I have one reference (X) which points to a FordBlazer. I have another (Y) which points to a SiameseCat. Are they equivalent? No they aren't, so X.equals(Y) should be false. The fact that the objects' types have no relationship to each other isn't a problem--if anything, it makes things easier (if the only thing that can be equivalent to a SiameseCat is another SiameseCat, the fact that Y isn't a SiameseCat means that X.equals() doesn't have to examine anything else.

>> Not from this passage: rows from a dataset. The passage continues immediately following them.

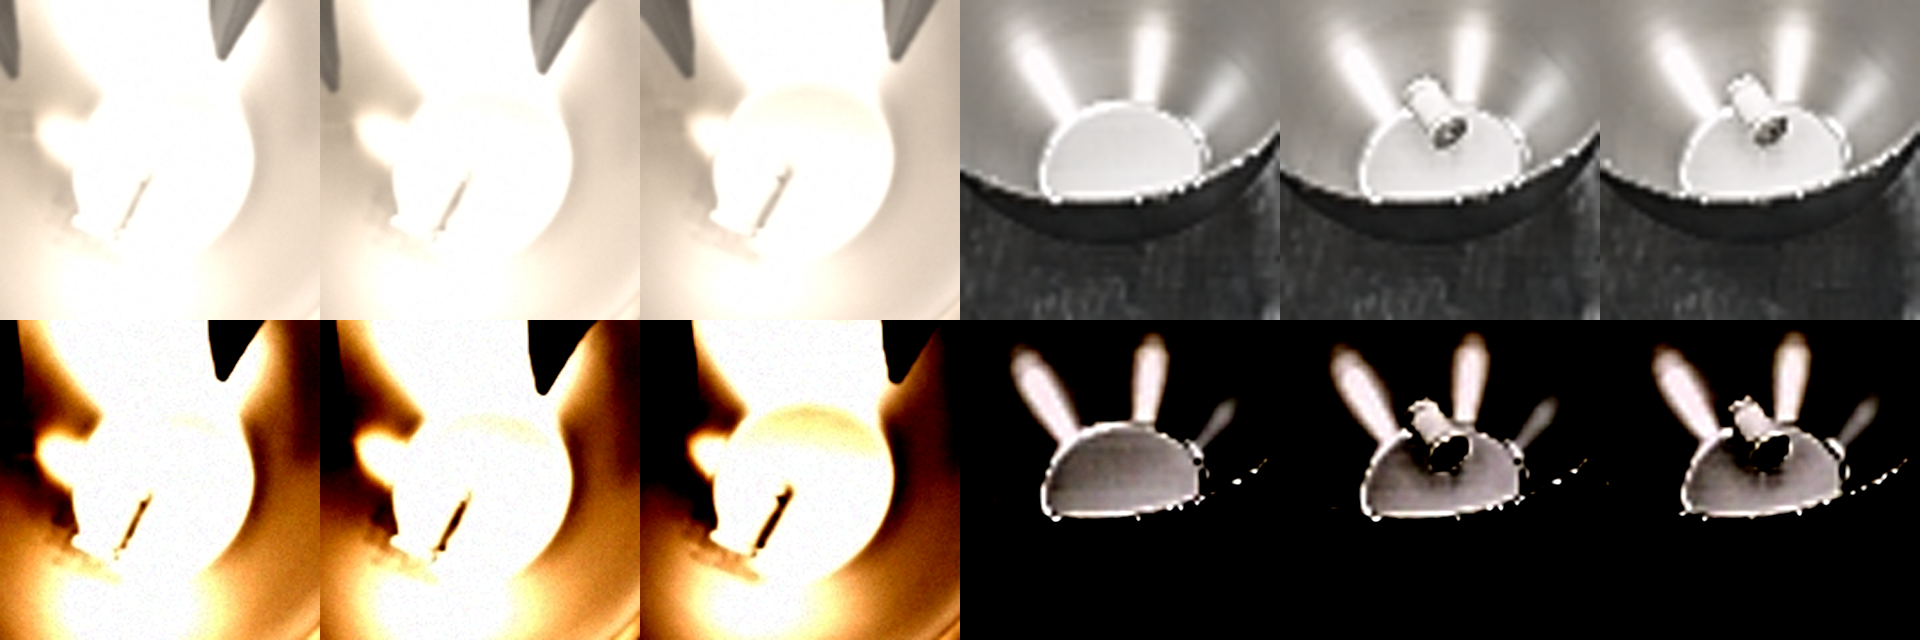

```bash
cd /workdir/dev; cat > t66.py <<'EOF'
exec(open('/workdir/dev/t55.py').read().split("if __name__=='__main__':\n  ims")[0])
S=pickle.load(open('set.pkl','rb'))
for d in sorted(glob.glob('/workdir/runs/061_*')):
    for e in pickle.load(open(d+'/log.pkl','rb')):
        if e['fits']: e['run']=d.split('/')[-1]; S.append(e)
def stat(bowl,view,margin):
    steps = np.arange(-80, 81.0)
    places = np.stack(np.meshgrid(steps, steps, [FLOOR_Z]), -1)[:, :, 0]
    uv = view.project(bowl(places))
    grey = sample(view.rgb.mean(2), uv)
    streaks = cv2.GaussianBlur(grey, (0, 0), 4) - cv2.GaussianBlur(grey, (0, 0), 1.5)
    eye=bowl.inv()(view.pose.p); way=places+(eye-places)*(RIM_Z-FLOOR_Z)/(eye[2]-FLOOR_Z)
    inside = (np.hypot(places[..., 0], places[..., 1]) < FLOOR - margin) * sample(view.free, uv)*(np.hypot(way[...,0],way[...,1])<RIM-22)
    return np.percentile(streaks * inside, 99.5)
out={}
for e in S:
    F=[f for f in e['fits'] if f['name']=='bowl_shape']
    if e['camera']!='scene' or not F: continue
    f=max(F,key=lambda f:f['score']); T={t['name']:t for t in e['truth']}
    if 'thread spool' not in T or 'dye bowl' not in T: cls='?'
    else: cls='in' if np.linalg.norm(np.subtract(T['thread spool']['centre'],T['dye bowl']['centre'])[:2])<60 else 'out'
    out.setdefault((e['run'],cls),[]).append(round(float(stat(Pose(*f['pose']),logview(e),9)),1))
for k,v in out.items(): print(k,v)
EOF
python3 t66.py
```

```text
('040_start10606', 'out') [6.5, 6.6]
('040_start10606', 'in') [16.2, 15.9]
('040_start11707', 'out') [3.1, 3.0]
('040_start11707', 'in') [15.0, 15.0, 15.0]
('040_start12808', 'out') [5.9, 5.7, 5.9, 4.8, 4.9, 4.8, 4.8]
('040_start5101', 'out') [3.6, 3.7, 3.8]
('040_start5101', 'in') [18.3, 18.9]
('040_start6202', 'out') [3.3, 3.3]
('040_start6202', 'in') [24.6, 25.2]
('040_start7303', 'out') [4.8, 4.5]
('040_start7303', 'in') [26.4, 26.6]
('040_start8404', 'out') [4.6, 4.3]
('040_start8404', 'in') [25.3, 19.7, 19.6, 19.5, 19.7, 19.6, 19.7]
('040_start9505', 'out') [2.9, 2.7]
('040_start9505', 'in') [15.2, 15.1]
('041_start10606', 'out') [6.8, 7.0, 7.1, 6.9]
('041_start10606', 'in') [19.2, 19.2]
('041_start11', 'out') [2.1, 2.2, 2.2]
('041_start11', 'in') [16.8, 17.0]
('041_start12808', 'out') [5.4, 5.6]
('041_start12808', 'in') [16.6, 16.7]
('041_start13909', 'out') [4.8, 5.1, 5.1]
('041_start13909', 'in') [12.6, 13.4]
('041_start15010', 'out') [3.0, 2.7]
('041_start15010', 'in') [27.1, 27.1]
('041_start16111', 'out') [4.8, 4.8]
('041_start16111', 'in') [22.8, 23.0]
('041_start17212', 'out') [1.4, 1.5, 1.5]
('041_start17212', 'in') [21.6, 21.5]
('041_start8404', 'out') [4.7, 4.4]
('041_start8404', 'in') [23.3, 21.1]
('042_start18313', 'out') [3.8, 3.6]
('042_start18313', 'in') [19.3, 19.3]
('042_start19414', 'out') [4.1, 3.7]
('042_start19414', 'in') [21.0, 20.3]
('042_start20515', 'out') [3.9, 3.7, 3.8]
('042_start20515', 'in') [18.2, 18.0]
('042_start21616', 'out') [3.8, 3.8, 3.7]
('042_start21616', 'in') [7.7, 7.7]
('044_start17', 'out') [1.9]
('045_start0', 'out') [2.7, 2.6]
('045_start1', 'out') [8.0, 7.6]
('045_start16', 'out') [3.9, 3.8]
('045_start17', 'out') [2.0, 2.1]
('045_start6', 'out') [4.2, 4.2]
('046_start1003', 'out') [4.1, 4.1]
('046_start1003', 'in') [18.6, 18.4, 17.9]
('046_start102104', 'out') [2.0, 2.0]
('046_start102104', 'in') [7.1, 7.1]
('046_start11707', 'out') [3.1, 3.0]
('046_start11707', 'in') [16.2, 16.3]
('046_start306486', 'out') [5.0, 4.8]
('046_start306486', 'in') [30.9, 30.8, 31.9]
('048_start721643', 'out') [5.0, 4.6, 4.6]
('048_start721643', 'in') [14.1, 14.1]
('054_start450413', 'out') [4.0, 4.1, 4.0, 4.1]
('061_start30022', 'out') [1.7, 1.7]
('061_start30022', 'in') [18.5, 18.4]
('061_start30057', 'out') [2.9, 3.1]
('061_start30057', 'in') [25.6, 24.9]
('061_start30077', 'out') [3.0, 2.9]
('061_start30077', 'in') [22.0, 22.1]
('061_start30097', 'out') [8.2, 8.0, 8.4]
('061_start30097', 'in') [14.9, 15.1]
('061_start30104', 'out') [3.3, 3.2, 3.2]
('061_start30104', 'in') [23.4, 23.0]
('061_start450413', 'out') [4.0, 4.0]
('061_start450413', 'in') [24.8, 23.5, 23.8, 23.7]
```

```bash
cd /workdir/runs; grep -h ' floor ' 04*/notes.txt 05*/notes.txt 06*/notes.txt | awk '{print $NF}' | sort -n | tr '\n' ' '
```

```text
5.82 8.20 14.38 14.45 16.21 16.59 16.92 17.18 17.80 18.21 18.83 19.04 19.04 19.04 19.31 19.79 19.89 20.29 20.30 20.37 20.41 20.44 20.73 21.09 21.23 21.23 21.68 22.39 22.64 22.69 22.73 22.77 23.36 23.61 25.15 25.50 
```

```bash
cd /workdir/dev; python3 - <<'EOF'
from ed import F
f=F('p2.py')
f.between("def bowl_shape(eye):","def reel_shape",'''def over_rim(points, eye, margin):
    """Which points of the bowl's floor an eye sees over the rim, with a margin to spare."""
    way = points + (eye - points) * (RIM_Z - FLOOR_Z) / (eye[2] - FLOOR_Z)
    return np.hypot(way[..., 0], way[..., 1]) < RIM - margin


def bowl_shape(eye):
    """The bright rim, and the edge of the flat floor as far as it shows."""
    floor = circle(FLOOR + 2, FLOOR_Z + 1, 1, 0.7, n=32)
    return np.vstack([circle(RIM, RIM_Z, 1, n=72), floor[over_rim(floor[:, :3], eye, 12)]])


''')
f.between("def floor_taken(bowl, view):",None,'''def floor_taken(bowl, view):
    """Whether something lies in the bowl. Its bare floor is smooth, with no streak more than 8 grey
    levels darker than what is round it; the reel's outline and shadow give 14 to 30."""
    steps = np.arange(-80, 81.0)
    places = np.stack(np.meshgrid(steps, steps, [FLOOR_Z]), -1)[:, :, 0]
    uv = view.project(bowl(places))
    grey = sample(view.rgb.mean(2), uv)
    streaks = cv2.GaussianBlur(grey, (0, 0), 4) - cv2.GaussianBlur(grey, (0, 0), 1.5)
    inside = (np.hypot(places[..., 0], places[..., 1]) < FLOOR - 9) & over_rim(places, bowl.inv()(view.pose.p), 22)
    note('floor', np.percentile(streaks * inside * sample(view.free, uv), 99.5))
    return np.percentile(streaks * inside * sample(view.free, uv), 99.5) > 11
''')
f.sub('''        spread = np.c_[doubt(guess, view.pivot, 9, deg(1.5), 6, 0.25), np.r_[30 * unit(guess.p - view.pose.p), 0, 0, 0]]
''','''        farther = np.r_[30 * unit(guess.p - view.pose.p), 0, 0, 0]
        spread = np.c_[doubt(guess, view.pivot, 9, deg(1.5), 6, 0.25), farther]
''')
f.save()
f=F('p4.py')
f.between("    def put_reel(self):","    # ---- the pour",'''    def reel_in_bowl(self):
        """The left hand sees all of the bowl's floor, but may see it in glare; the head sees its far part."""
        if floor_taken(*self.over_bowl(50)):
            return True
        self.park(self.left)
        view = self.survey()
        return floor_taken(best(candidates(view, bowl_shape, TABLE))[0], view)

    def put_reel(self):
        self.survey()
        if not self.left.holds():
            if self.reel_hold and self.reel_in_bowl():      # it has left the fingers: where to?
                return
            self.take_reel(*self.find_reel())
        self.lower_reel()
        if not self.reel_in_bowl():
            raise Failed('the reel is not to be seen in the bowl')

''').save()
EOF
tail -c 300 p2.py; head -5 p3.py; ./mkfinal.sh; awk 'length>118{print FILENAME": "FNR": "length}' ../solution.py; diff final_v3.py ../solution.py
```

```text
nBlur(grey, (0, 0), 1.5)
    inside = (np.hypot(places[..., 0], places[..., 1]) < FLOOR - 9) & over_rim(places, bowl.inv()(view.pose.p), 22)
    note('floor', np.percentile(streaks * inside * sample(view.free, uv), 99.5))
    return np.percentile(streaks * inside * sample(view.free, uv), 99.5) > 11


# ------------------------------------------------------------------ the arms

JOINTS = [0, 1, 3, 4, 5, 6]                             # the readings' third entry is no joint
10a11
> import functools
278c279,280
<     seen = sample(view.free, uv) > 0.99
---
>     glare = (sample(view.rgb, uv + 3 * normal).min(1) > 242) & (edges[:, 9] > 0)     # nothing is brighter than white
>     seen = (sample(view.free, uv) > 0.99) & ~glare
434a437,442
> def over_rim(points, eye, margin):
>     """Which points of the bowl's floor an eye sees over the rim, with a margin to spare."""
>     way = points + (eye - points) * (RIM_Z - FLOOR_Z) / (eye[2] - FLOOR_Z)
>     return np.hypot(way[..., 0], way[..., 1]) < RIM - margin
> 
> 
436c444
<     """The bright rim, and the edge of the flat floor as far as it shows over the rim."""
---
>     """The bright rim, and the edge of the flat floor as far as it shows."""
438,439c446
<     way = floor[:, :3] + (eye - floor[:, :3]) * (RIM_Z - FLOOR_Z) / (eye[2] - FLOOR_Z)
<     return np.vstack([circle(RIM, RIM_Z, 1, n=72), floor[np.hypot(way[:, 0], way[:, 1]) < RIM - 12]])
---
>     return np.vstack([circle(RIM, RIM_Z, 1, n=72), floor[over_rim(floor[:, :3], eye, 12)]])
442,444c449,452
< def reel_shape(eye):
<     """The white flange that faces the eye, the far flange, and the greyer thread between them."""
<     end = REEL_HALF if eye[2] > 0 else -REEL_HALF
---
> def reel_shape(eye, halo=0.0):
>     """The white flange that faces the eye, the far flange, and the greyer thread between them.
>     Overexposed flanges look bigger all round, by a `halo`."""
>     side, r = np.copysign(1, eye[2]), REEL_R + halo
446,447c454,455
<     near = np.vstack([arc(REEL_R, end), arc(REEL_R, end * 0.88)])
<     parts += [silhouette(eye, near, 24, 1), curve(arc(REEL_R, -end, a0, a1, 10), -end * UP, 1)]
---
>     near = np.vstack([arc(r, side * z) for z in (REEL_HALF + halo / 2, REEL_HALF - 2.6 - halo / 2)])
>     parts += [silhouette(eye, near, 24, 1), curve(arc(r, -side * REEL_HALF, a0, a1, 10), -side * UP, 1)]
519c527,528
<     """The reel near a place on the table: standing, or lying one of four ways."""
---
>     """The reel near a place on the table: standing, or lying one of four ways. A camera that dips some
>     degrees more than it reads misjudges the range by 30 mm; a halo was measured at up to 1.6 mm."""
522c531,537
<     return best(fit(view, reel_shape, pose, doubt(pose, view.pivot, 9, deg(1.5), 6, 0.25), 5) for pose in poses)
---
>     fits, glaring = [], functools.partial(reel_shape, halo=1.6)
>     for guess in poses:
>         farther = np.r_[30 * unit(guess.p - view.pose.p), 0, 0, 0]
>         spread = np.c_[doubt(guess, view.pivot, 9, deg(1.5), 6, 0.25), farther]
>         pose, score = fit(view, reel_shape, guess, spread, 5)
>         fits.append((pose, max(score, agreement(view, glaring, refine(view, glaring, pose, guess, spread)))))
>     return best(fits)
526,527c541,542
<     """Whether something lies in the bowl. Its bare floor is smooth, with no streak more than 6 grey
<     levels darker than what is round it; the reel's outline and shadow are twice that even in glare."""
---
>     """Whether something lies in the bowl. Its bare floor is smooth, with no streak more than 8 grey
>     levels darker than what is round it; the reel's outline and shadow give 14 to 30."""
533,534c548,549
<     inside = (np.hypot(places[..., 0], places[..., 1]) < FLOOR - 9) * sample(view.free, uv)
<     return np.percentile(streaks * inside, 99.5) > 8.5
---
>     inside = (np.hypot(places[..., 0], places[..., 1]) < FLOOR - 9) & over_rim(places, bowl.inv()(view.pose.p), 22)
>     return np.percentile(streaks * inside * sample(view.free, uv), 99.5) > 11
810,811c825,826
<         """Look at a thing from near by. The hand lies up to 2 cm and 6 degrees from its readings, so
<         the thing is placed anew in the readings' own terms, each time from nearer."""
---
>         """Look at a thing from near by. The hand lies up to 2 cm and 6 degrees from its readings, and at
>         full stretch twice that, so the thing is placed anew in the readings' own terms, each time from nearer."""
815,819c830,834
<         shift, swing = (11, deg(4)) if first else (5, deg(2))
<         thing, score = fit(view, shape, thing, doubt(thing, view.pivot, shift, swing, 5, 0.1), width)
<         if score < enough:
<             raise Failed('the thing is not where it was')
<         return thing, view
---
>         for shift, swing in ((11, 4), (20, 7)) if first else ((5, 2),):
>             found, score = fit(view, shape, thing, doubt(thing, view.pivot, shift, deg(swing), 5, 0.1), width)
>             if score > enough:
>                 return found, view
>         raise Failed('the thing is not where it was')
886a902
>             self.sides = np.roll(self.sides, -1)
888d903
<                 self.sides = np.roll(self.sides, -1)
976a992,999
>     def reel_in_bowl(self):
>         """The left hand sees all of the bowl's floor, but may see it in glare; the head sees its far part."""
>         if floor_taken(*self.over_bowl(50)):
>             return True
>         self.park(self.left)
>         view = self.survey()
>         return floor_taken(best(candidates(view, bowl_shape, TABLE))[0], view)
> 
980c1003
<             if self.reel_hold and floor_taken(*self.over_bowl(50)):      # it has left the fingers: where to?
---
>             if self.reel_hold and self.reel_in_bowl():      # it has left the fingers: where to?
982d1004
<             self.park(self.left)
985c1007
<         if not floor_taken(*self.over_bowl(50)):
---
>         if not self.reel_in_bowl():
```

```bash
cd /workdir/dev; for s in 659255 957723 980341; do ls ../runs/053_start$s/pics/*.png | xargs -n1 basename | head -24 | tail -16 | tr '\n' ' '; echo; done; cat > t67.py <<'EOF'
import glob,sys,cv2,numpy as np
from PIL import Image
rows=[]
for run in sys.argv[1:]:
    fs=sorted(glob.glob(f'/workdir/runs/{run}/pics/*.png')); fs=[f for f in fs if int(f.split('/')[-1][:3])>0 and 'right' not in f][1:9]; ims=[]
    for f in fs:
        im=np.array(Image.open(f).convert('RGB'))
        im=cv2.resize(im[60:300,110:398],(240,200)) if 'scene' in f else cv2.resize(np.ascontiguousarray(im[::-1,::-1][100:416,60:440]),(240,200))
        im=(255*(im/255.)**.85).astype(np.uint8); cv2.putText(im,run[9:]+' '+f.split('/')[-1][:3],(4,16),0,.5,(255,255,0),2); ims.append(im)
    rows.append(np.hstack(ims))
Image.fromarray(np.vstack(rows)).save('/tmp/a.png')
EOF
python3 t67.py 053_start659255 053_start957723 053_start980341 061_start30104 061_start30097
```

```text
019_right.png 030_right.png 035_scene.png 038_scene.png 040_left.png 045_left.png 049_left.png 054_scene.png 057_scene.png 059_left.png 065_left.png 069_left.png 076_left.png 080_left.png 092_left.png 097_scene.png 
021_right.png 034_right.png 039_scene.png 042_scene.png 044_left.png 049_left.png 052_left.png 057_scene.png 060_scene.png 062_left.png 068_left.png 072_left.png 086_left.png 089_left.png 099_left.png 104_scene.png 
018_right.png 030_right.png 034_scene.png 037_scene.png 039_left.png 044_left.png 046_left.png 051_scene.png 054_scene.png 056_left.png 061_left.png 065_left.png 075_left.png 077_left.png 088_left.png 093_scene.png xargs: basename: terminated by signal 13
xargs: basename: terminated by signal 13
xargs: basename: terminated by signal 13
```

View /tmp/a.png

While there may be some debate about whether a particular object should implement the first or second definition of equivalence, it's worth noting that any object which defines equals report distinct objects as unequal regardless of any other aspects of their state will be consistent with itself (if X.Equals(X) doesn't match X.Equals(Y), that means that Y doesn't behave the same as X). Thus, if one doesn't have anything better to do with equals, the default definition inherited from object is a perfectly good and meaningful one.

The only situation where hashCode might have trouble will be if code might (ill-advisedly) mutate some aspect of an object while it is stored in a HashTable. the proper remedy for that is to have hashCode not depend upon any mutable aspects of an object's state. If an object's state has no meaningful immutable aspects other than its class, simply make up an arbitrary number for that class and have hashCode always return that. Large hash tables will perform poorly with such objects, but small hash codes will work just fine. The fact that one can't define a good hash code for a type shouldn't prevent it from being used in a HashTable with a dozen or so items in it.